Researchers from the University of Copenhagen and Uppsala University have developed SC-pSILAC: a single-cell proteomics method capable of simultaneously measuring protein abundance and turnover in individual cells. Combining stable isotope labeling with mass spectrometry and improved sample preparation, the method marks the first time large-scale, two-dimensional proteomic data has been captured at single-cell resolution.
We spoke with the study’s co-author, Pierre Sabatier, to learn about the team’s developmental journey, as well as the potential implications their work could have on fields such as regenerative medicine and cancer biology.
Could you please describe, in a nutshell, how your single-cell approach works?
Our approach relies on a combination of the latest advancements in single-cell proteomics analysis and well-established proteomics techniques.
The core of the method is based on stable isotope labeling by amino acids in cell culture (SILAC), a technique introduced by Ong et al. in 2002. In SILAC, arginine and lysine in the cell culture medium are replaced with their stable isotope-labeled counterparts. When the medium is changed, newly synthesized proteins incorporate isotopically labeled amino acids, while older proteins retain those that are non-labeled. Determining the ratio of old to newly synthesized proteins allows us to measure protein turnover. Traditionally, this is performed using bulk samples over a time series to record decay curves.
In our single-cell approach, we measure protein turnover at a single time-point, aiming for approximately 50 percent total isotope incorporation. This enables us to calculate the ratios of non-labeled to labeled proteins, which reflects relative protein turnover. Simultaneously, the sum of non-labeled and labeled protein intensities provides a measure of protein abundance, facilitating two-dimensional proteomic analysis at the single-cell level.
For our analysis, we integrated the cellenONE with the Evo96 proteochip coupled to the Evosep One and the Orbitrap Astral. This setup achieves the sensitivity required to measure up to 4,000 proteins – including both labels and turnover values – in individual HeLa cells.
Why has two-dimensional proteomics at single-cell resolution eluded researchers up until this point?
This breakthrough could not have been possible without multiple technological advancements, most notably within sample preparation and sensitive analysis. Examples of this include the aforementioned cellenONE instrument and Evo96 proteochip.
Importantly, new mass spectrometers have provided us the necessary sensitivity to achieve sufficient proteome coverage. Additional advancements in software – such as Spectronaut and DIA-NN – have also been instrumental; with them we can now perform multiplexed/plex-DIA analyses. The combination of these technological and software innovations has been essential in overcoming the challenges to achieve large-scale, 2D proteomic insights at single-cell resolution.
Were there any major hurdles you had to overcome during development? Any "eureka" moments?
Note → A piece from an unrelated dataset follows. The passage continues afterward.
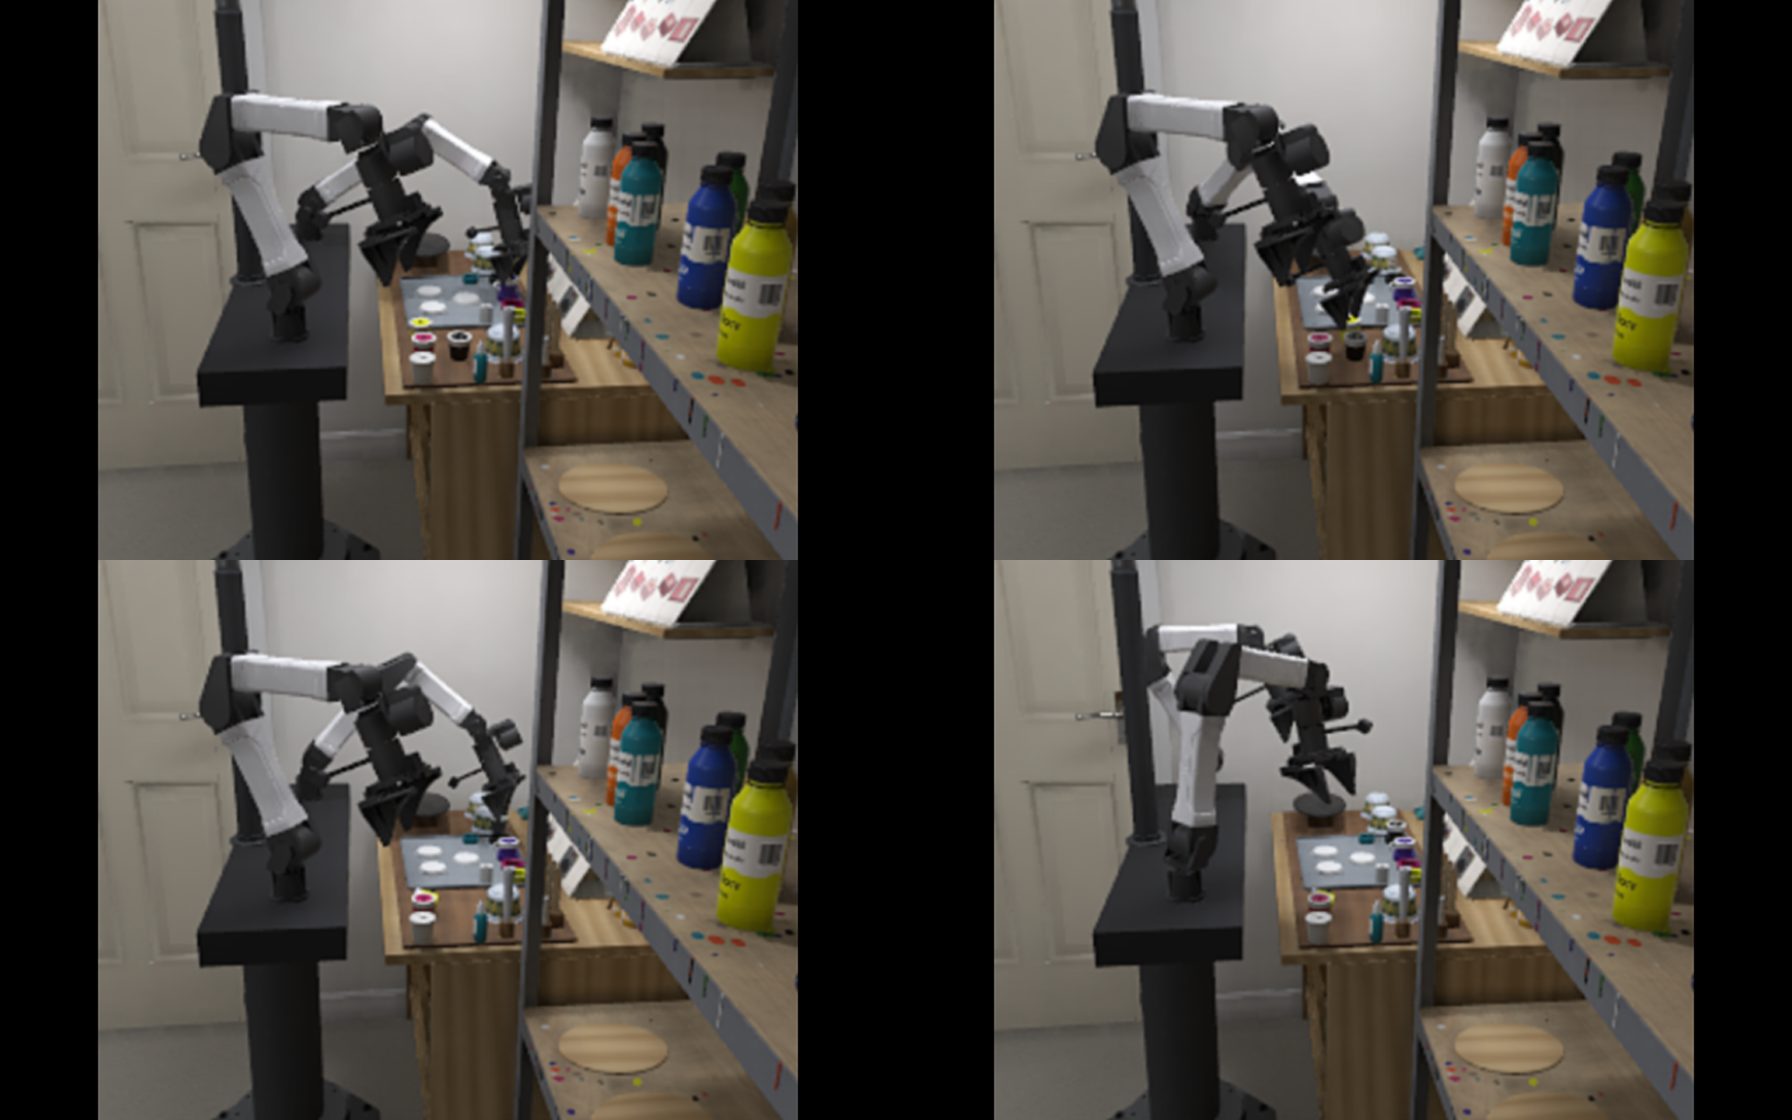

The main hurdle was ensuring that every component of the pipeline remained optimized at all times. While this was relatively straightforward for small-scale analyses, on the larger scale it became more challenging. This was the case when analyzing stem cell differentiation, for example: the project required the entire workflow to operate without any issues for two months uninterrupted – any delay once differentiation had begun could compromise the cells. Some elements – the Evo96 proteochip for single-cell preparation, for one – had only been recently introduced. Moreover, we had to perform some tests in parallel with the start of cell differentiation; if any of these implementations failed, we’d have no choice but to either discard the cells and start over, or sample at fewer intervals.
We didn’t experience a singular "eureka" moment as such, but as soon as we obtained data with the Orbitrap Astral, we knew that this type of analysis was possible. The instrument was key to validating our approach and confirming that large-scale, two-dimensional proteomic analysis in single cells was achievable.
What makes this such an important breakthrough?
Our breakthrough is significant for several reasons. Firstly, it represents the first global two-dimensional proteomic analysis, providing a comprehensive view of both protein abundance and turnover at the single-cell level. Such analysis is only feasible with mass spectrometry-based proteomics, positioning single-cell proteomics as a powerful tool in the field of single-cell analysis.
Protein turnover offers orthogonal information to abundance measurements, which can be exploited to discover new protein and cellular features. This can enhance our understanding of cellular dynamics and enables a range of applications. For example, it allows the study of protein associations in complexes from one cell to another, as well as improving cell classification.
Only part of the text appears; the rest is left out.